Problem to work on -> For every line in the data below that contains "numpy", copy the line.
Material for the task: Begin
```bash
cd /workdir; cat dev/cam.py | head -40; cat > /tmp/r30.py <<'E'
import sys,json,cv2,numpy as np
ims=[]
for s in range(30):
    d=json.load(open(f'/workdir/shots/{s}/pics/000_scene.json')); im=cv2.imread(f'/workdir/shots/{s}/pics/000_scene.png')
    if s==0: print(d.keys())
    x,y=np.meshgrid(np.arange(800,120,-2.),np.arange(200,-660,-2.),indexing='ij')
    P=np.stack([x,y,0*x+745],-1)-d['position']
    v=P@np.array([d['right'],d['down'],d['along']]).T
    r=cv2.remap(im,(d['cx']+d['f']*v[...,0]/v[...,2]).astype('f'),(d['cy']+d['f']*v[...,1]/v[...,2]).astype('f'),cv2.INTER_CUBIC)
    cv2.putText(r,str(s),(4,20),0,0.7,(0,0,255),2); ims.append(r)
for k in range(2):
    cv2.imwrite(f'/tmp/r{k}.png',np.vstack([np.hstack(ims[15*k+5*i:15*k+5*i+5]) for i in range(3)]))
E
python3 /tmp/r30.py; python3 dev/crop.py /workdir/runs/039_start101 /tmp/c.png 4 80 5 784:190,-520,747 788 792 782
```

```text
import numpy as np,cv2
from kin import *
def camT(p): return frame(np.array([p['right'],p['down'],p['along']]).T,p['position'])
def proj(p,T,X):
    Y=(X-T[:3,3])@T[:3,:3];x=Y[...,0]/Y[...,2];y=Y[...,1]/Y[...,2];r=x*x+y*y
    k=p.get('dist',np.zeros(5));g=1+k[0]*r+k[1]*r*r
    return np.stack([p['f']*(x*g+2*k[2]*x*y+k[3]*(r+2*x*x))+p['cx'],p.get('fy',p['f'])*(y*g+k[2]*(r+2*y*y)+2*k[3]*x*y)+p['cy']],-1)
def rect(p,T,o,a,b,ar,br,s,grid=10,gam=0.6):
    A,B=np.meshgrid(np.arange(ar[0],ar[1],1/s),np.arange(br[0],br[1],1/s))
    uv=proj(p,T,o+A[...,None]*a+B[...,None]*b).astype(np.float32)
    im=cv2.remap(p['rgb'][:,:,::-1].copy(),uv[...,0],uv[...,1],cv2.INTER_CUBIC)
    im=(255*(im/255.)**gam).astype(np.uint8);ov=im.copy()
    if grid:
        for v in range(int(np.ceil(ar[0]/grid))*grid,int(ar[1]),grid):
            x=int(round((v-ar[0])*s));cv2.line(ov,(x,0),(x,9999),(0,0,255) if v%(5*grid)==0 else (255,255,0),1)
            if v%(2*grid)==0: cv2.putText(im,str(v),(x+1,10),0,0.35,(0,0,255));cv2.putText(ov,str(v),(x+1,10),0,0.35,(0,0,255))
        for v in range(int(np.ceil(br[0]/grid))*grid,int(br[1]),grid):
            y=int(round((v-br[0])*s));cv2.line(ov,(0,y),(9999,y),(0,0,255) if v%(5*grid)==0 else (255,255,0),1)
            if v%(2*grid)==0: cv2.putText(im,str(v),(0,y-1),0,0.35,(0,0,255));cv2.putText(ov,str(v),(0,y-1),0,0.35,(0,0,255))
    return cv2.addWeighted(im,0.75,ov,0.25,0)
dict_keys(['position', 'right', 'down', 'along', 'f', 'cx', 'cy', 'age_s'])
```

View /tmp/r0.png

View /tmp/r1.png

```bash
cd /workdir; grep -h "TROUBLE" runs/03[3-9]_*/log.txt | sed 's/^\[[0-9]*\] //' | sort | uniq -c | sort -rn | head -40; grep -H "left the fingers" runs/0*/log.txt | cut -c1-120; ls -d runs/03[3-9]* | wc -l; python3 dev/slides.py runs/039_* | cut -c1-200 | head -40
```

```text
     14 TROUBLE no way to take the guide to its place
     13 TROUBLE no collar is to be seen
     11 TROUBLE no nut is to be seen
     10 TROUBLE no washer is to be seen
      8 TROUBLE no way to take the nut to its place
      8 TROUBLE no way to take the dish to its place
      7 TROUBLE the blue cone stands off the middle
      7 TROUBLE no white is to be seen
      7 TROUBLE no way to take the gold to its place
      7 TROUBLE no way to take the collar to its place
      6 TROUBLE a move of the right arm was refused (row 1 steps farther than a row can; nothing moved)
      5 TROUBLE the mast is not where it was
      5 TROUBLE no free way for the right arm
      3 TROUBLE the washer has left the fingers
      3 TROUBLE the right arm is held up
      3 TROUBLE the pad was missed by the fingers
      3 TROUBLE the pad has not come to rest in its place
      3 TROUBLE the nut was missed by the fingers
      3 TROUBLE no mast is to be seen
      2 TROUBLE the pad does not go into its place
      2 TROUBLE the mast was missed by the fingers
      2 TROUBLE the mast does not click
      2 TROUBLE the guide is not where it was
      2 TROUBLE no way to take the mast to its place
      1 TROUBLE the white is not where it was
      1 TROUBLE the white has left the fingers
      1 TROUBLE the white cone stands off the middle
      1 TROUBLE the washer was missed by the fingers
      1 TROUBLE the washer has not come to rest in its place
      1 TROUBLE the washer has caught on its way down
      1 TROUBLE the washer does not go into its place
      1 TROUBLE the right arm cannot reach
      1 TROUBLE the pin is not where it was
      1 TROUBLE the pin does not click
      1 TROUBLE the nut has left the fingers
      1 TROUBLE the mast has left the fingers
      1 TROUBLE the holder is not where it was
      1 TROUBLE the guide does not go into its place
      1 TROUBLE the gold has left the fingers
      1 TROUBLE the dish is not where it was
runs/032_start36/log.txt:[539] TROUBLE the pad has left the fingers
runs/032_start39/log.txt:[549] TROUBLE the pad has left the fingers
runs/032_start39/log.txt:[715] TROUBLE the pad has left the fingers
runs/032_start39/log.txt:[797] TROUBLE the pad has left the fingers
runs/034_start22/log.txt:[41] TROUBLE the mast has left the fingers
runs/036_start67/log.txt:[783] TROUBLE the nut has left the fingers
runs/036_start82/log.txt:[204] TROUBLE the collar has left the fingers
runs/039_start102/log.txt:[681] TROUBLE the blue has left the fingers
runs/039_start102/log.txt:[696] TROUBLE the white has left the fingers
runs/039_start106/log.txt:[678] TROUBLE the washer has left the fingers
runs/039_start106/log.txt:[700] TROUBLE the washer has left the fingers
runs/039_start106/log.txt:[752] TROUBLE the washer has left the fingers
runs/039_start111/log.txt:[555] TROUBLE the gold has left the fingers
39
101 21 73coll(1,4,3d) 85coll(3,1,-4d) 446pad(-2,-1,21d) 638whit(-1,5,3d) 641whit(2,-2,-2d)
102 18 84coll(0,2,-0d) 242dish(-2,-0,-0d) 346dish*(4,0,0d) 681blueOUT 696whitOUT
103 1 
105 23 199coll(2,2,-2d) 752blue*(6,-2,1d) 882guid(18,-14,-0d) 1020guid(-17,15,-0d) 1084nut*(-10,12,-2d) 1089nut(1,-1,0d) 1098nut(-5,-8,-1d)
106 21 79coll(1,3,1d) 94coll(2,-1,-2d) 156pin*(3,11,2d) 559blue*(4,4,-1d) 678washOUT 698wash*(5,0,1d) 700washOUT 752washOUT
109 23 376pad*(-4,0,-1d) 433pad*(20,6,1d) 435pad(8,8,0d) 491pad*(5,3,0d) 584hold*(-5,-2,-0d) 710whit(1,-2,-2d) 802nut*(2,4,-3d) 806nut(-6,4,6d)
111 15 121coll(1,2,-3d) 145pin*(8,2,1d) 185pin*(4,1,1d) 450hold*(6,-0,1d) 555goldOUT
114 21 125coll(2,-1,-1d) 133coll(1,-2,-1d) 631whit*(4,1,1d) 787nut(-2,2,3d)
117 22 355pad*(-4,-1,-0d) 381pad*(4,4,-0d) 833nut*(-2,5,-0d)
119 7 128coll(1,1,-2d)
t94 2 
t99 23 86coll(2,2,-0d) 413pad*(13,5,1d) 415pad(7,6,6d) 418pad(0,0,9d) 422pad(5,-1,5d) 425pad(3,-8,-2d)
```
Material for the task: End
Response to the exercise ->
import sys,json,cv2,numpy as np
import numpy as np,cv2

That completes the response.